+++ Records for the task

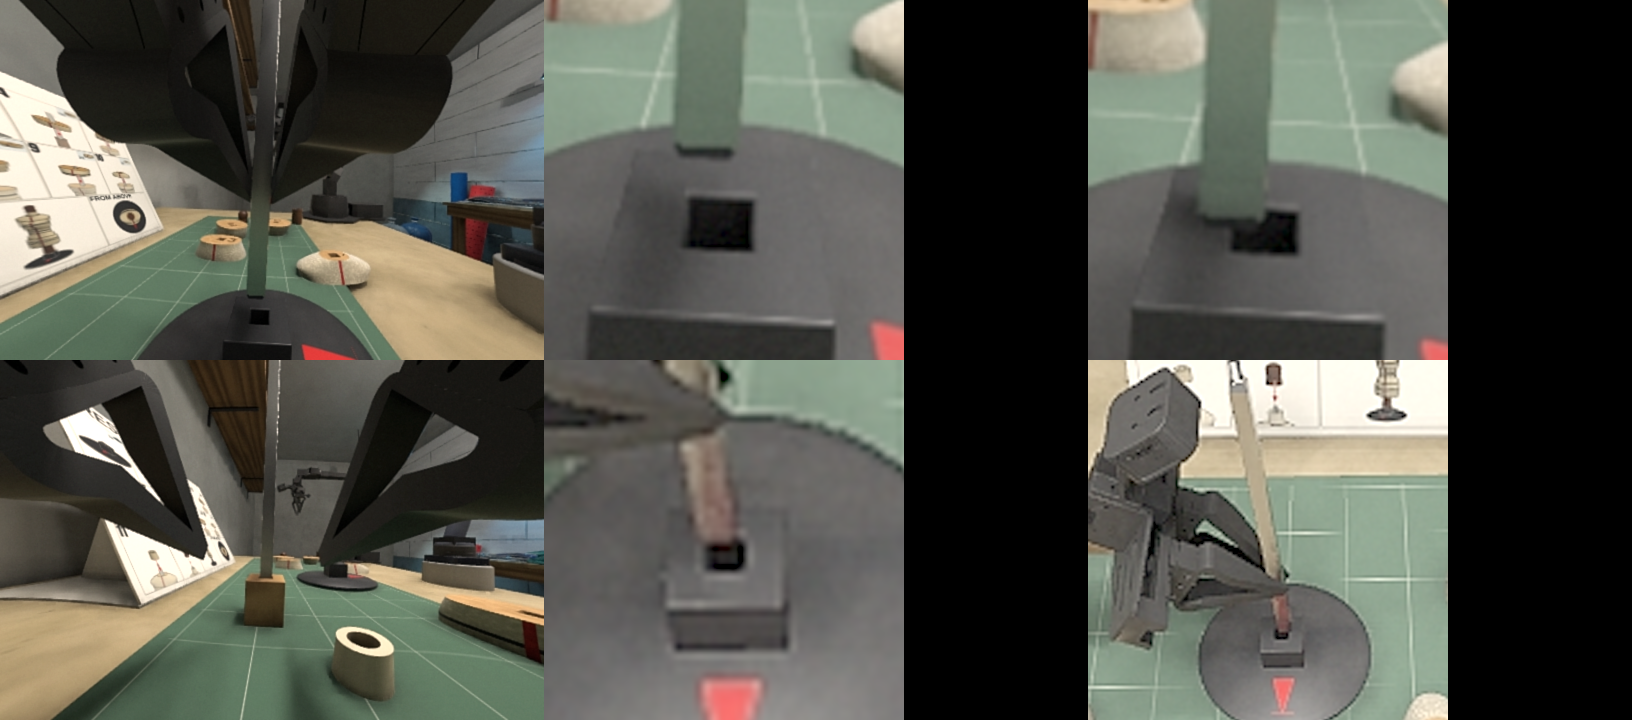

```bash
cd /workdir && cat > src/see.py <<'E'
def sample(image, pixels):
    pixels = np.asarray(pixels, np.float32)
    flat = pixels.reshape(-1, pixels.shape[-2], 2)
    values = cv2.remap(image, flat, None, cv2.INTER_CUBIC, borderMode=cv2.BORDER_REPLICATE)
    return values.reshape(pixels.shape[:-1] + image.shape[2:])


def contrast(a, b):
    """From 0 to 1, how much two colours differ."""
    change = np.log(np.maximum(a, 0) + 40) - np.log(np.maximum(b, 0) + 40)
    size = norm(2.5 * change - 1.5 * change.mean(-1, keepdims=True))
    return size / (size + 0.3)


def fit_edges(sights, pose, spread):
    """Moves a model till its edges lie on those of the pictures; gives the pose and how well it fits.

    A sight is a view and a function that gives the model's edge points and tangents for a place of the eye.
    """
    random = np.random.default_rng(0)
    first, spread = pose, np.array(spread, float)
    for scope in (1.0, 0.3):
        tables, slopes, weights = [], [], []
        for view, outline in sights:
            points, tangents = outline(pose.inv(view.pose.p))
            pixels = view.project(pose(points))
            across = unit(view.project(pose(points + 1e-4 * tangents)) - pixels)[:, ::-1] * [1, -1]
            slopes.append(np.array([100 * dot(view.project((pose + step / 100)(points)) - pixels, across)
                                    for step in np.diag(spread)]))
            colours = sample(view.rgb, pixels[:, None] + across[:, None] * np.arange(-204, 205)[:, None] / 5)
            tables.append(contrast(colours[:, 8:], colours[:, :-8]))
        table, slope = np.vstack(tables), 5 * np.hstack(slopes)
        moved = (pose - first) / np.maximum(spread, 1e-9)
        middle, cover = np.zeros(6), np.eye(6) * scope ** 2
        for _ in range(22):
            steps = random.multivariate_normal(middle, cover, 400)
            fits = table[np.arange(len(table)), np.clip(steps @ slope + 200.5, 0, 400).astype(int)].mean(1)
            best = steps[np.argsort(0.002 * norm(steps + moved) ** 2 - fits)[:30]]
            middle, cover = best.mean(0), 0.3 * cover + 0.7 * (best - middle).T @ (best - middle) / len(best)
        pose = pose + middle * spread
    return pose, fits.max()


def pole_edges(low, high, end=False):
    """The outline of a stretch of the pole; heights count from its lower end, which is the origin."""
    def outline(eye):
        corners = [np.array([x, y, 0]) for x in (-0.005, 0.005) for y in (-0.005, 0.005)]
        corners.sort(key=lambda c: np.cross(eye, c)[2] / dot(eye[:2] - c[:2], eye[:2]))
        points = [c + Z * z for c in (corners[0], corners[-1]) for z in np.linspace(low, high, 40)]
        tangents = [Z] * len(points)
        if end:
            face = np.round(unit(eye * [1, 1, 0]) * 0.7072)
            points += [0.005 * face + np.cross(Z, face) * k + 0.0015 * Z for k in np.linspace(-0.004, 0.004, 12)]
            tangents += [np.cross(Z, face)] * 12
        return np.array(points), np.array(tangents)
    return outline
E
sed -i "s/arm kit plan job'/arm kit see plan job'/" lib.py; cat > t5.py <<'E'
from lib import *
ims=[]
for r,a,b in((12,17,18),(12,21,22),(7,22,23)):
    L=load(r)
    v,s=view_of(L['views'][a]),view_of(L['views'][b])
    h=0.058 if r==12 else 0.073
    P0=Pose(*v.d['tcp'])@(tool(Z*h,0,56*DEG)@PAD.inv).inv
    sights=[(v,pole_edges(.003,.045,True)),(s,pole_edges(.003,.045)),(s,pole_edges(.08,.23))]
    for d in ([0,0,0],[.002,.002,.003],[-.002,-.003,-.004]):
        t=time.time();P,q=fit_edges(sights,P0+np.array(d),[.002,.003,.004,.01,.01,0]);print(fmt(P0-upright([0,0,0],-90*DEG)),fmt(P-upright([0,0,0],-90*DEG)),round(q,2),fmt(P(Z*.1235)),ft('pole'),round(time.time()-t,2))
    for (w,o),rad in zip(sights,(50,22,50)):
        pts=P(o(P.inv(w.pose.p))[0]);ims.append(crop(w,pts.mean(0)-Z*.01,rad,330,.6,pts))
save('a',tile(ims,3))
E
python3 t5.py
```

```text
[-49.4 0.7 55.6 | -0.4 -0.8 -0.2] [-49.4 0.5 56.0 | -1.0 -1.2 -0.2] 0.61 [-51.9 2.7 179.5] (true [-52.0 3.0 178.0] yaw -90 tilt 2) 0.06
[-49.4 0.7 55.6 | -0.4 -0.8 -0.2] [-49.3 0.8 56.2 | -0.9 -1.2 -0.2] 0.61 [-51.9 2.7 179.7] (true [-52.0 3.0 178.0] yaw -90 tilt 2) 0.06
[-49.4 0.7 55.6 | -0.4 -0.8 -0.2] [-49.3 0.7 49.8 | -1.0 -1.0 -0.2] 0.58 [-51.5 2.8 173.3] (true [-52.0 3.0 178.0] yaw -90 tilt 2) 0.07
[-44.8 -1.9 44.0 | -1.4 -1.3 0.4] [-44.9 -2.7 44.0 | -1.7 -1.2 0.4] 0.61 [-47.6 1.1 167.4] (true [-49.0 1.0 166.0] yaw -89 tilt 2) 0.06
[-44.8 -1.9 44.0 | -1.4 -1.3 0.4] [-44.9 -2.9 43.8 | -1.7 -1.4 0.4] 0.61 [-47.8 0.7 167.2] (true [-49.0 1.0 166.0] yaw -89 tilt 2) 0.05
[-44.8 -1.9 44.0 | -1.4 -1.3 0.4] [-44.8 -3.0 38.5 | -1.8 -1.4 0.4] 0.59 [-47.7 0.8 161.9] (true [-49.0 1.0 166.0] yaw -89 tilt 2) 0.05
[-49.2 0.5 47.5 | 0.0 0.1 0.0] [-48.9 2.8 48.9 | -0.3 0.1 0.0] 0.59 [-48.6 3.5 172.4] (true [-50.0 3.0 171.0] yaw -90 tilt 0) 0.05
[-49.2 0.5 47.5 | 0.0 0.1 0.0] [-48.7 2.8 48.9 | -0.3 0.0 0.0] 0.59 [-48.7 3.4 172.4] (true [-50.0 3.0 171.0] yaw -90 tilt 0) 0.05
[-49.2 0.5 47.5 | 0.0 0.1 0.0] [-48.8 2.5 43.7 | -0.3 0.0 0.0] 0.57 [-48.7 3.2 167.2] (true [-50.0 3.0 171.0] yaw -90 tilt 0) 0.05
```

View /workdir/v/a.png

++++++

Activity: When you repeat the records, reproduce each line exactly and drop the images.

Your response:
```bash
cd /workdir && cat > src/see.py <<'E'
def sample(image, pixels):
    pixels = np.asarray(pixels, np.float32)
    flat = pixels.reshape(-1, pixels.shape[-2], 2)
    values = cv2.remap(image, flat, None, cv2.INTER_CUBIC, borderMode=cv2.BORDER_REPLICATE)
    return values.reshape(pixels.shape[:-1] + image.shape[2:])


def contrast(a, b):
    """From 0 to 1, how much two colours differ."""
    change = np.log(np.maximum(a, 0) + 40) - np.log(np.maximum(b, 0) + 40)
    size = norm(2.5 * change - 1.5 * change.mean(-1, keepdims=True))
    return size / (size + 0.3)


def fit_edges(sights, pose, spread):
    """Moves a model till its edges lie on those of the pictures; gives the pose and how well it fits.

    A sight is a view and a function that gives the model's edge points and tangents for a place of the eye.
    """
    random = np.random.default_rng(0)
    first, spread = pose, np.array(spread, float)
    for scope in (1.0, 0.3):
        tables, slopes, weights = [], [], []
        for view, outline in sights:
            points, tangents = outline(pose.inv(view.pose.p))
            pixels = view.project(pose(points))
            across = unit(view.project(pose(points + 1e-4 * tangents)) - pixels)[:, ::-1] * [1, -1]
            slopes.append(np.array([100 * dot(view.project((pose + step / 100)(points)) - pixels, across)
                                    for step in np.diag(spread)]))
            colours = sample(view.rgb, pixels[:, None] + across[:, None] * np.arange(-204, 205)[:, None] / 5)
            tables.append(contrast(colours[:, 8:], colours[:, :-8]))
        table, slope = np.vstack(tables), 5 * np.hstack(slopes)
        moved = (pose - first) / np.maximum(spread, 1e-9)
        middle, cover = np.zeros(6), np.eye(6) * scope ** 2
        for _ in range(22):
            steps = random.multivariate_normal(middle, cover, 400)
            fits = table[np.arange(len(table)), np.clip(steps @ slope + 200.5, 0, 400).astype(int)].mean(1)
            best = steps[np.argsort(0.002 * norm(steps + moved) ** 2 - fits)[:30]]
            middle, cover = best.mean(0), 0.3 * cover + 0.7 * (best - middle).T @ (best - middle) / len(best)
        pose = pose + middle * spread
    return pose, fits.max()


def pole_edges(low, high, end=False):
    """The outline of a stretch of the pole; heights count from its lower end, which is the origin."""
    def outline(eye):
        corners = [np.array([x, y, 0]) for x in (-0.005, 0.005) for y in (-0.005, 0.005)]
        corners.sort(key=lambda c: np.cross(eye, c)[2] / dot(eye[:2] - c[:2], eye[:2]))
        points = [c + Z * z for c in (corners[0], corners[-1]) for z in np.linspace(low, high, 40)]
        tangents = [Z] * len(points)
        if end:
            face = np.round(unit(eye * [1, 1, 0]) * 0.7072)
            points += [0.005 * face + np.cross(Z, face) * k + 0.0015 * Z for k in np.linspace(-0.004, 0.004, 12)]
            tangents += [np.cross(Z, face)] * 12
        return np.array(points), np.array(tangents)
    return outline
E
sed -i "s/arm kit plan job'/arm kit see plan job'/" lib.py; cat > t5.py <<'E'
from lib import *
ims=[]
for r,a,b in((12,17,18),(12,21,22),(7,22,23)):
    L=load(r)
    v,s=view_of(L['views'][a]),view_of(L['views'][b])
    h=0.058 if r==12 else 0.073
    P0=Pose(*v.d['tcp'])@(tool(Z*h,0,56*DEG)@PAD.inv).inv
    sights=[(v,pole_edges(.003,.045,True)),(s,pole_edges(.003,.045)),(s,pole_edges(.08,.23))]
    for d in ([0,0,0],[.002,.002,.003],[-.002,-.003,-.004]):
        t=time.time();P,q=fit_edges(sights,P0+np.array(d),[.002,.003,.004,.01,.01,0]);print(fmt(P0-upright([0,0,0],-90*DEG)),fmt(P-upright([0,0,0],-90*DEG)),round(q,2),fmt(P(Z*.1235)),ft('pole'),round(time.time()-t,2))
    for (w,o),rad in zip(sights,(50,22,50)):
        pts=P(o(P.inv(w.pose.p))[0]);ims.append(crop(w,pts.mean(0)-Z*.01,rad,330,.6,pts))
save('a',tile(ims,3))
E
python3 t5.py
```

```text
[-49.4 0.7 55.6 | -0.4 -0.8 -0.2] [-49.4 0.5 56.0 | -1.0 -1.2 -0.2] 0.61 [-51.9 2.7 179.5] (true [-52.0 3.0 178.0] yaw -90 tilt 2) 0.06
[-49.4 0.7 55.6 | -0.4 -0.8 -0.2] [-49.3 0.8 56.2 | -0.9 -1.2 -0.2] 0.61 [-51.9 2.7 179.7] (true [-52.0 3.0 178.0] yaw -90 tilt 2) 0.06
[-49.4 0.7 55.6 | -0.4 -0.8 -0.2] [-49.3 0.7 49.8 | -1.0 -1.0 -0.2] 0.58 [-51.5 2.8 173.3] (true [-52.0 3.0 178.0] yaw -90 tilt 2) 0.07
[-44.8 -1.9 44.0 | -1.4 -1.3 0.4] [-44.9 -2.7 44.0 | -1.7 -1.2 0.4] 0.61 [-47.6 1.1 167.4] (true [-49.0 1.0 166.0] yaw -89 tilt 2) 0.06
[-44.8 -1.9 44.0 | -1.4 -1.3 0.4] [-44.9 -2.9 43.8 | -1.7 -1.4 0.4] 0.61 [-47.8 0.7 167.2] (true [-49.0 1.0 166.0] yaw -89 tilt 2) 0.05
[-44.8 -1.9 44.0 | -1.4 -1.3 0.4] [-44.8 -3.0 38.5 | -1.8 -1.4 0.4] 0.59 [-47.7 0.8 161.9] (true [-49.0 1.0 166.0] yaw -89 tilt 2) 0.05
[-49.2 0.5 47.5 | 0.0 0.1 0.0] [-48.9 2.8 48.9 | -0.3 0.1 0.0] 0.59 [-48.6 3.5 172.4] (true [-50.0 3.0 171.0] yaw -90 tilt 0) 0.05
[-49.2 0.5 47.5 | 0.0 0.1 0.0] [-48.7 2.8 48.9 | -0.3 0.0 0.0] 0.59 [-48.7 3.4 172.4] (true [-50.0 3.0 171.0] yaw -90 tilt 0) 0.05
[-49.2 0.5 47.5 | 0.0 0.1 0.0] [-48.8 2.5 43.7 | -0.3 0.0 0.0] 0.57 [-48.7 3.2 167.2] (true [-50.0 3.0 171.0] yaw -90 tilt 0) 0.05
```

View /workdir/v/a.png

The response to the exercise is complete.